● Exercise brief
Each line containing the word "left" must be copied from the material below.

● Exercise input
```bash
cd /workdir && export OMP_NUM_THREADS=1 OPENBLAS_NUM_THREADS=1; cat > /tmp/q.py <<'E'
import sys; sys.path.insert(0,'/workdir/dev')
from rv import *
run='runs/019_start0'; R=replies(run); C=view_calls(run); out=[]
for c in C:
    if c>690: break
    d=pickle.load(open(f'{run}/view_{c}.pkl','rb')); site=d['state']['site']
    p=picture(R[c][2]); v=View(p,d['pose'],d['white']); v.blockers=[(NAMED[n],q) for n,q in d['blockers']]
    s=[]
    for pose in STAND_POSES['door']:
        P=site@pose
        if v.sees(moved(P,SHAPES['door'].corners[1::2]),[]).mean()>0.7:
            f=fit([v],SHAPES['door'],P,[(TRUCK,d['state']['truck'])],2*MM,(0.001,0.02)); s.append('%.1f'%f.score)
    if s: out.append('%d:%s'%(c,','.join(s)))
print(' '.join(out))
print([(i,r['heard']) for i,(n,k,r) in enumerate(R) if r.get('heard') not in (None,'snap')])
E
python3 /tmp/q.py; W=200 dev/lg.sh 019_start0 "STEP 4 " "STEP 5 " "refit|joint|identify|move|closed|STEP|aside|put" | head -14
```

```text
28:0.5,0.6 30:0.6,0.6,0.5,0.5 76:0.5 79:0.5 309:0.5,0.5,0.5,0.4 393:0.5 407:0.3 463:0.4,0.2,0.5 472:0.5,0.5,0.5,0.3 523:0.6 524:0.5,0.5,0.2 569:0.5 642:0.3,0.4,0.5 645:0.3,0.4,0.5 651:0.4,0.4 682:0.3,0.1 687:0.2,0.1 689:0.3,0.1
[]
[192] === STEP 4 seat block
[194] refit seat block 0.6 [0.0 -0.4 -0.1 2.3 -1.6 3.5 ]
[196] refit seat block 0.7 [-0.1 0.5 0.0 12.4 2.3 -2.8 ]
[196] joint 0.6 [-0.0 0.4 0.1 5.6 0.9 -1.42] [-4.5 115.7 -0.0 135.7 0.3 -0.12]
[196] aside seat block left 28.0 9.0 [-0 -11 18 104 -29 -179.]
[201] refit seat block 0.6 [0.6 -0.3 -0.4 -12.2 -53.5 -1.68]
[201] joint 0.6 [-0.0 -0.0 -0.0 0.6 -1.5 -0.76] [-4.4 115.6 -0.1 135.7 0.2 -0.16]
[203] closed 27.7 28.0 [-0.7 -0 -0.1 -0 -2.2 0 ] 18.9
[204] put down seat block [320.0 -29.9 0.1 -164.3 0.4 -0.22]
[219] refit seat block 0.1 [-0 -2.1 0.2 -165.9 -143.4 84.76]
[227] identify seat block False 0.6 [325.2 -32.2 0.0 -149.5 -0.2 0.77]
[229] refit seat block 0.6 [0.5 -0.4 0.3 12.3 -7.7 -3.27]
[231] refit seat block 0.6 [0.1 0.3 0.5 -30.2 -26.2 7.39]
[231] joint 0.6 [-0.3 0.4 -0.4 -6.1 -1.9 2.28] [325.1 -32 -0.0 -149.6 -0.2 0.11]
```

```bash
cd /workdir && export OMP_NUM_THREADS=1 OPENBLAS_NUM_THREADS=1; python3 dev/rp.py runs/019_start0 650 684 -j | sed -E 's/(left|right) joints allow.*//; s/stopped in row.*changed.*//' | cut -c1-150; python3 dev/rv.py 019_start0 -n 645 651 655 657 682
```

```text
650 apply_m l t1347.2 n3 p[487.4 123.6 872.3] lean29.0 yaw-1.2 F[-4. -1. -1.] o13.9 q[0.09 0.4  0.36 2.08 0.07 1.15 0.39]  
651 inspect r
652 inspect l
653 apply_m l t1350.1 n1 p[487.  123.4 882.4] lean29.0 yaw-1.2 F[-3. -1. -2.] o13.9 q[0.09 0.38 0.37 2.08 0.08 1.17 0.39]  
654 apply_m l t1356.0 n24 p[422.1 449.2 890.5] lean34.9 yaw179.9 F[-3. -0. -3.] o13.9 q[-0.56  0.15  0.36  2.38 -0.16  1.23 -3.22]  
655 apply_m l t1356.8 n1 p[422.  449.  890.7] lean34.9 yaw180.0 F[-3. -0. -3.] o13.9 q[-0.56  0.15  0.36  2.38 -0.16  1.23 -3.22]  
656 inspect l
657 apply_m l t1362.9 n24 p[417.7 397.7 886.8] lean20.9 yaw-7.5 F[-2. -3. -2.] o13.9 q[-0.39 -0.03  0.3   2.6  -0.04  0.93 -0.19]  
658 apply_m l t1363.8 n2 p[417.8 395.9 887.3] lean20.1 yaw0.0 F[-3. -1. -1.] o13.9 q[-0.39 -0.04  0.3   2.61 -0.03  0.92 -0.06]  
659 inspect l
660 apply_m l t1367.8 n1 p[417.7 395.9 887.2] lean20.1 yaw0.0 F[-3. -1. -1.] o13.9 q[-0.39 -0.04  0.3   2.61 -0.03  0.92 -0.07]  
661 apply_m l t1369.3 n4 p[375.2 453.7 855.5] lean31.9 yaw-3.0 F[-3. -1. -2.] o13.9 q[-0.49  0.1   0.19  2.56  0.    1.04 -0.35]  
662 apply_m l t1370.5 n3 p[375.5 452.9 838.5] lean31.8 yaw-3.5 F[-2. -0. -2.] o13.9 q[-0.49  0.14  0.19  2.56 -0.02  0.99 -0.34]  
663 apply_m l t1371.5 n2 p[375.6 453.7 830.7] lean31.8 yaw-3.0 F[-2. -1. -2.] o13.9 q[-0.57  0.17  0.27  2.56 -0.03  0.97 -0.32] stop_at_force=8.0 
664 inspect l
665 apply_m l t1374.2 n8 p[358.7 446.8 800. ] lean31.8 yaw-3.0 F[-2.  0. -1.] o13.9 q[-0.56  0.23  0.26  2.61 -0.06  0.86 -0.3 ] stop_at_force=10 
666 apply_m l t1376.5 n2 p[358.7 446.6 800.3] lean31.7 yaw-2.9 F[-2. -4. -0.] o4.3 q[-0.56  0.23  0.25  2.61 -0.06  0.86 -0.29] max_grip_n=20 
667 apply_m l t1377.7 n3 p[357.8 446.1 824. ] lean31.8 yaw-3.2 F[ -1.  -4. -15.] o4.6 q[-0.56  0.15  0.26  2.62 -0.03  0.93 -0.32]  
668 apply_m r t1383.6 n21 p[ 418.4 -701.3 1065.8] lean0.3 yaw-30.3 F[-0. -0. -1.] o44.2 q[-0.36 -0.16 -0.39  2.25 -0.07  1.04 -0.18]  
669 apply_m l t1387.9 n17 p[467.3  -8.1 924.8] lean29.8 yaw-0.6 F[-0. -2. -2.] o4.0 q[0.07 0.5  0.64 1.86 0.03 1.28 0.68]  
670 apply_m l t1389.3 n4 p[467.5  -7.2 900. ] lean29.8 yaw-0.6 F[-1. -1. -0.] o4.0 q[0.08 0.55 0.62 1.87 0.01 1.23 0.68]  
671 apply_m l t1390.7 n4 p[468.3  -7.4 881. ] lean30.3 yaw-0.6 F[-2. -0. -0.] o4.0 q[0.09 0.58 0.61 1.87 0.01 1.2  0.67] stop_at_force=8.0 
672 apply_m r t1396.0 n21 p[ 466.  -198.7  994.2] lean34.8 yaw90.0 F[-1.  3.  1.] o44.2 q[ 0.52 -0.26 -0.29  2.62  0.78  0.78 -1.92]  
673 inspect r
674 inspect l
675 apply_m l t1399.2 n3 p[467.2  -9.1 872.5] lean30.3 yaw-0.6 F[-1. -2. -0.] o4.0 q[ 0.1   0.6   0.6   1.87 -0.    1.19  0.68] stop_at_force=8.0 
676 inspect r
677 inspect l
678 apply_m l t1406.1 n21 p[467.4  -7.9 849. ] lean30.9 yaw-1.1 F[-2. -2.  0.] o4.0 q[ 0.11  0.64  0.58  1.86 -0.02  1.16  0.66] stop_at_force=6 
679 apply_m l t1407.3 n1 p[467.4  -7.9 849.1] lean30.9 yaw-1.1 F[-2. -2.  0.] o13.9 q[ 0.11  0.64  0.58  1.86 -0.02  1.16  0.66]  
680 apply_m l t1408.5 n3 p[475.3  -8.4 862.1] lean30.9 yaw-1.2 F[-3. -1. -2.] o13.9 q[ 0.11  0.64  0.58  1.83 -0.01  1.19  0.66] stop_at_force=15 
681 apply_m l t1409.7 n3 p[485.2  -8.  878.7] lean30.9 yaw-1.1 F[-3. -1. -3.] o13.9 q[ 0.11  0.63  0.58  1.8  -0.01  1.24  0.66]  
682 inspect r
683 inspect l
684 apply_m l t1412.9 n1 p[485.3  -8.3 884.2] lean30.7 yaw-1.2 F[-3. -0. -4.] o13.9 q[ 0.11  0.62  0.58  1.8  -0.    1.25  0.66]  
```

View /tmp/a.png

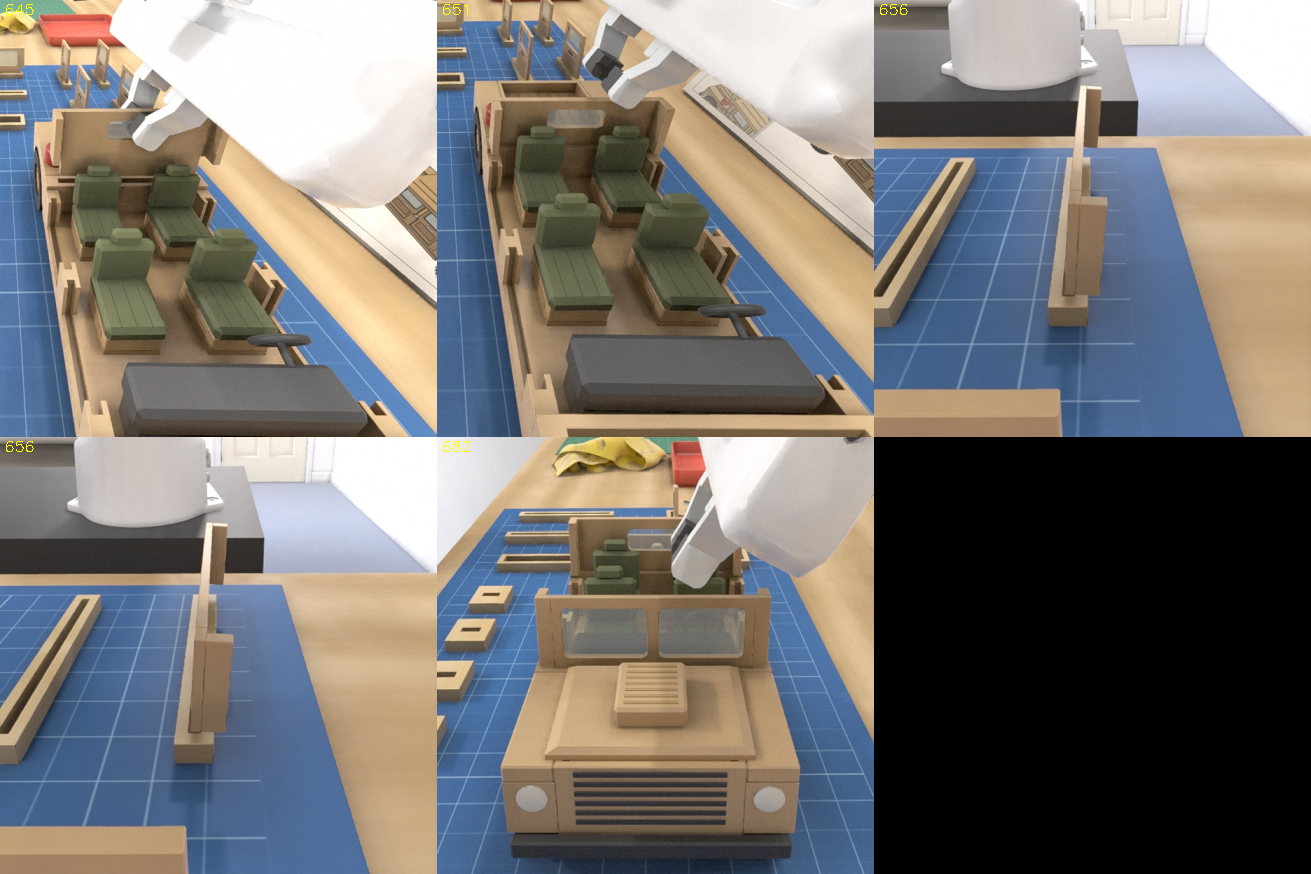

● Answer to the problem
[196] aside seat block left 28.0 9.0 [-0 -11 18 104 -29 -179.]
cd /workdir && export OMP_NUM_THREADS=1 OPENBLAS_NUM_THREADS=1; python3 dev/rp.py runs/019_start0 650 684 -j | sed -E 's/(left|right) joints allow.*//; s/stopped in row.*changed.*//' | cut -c1-150; python3 dev/rv.py 019_start0 -n 645 651 655 657 682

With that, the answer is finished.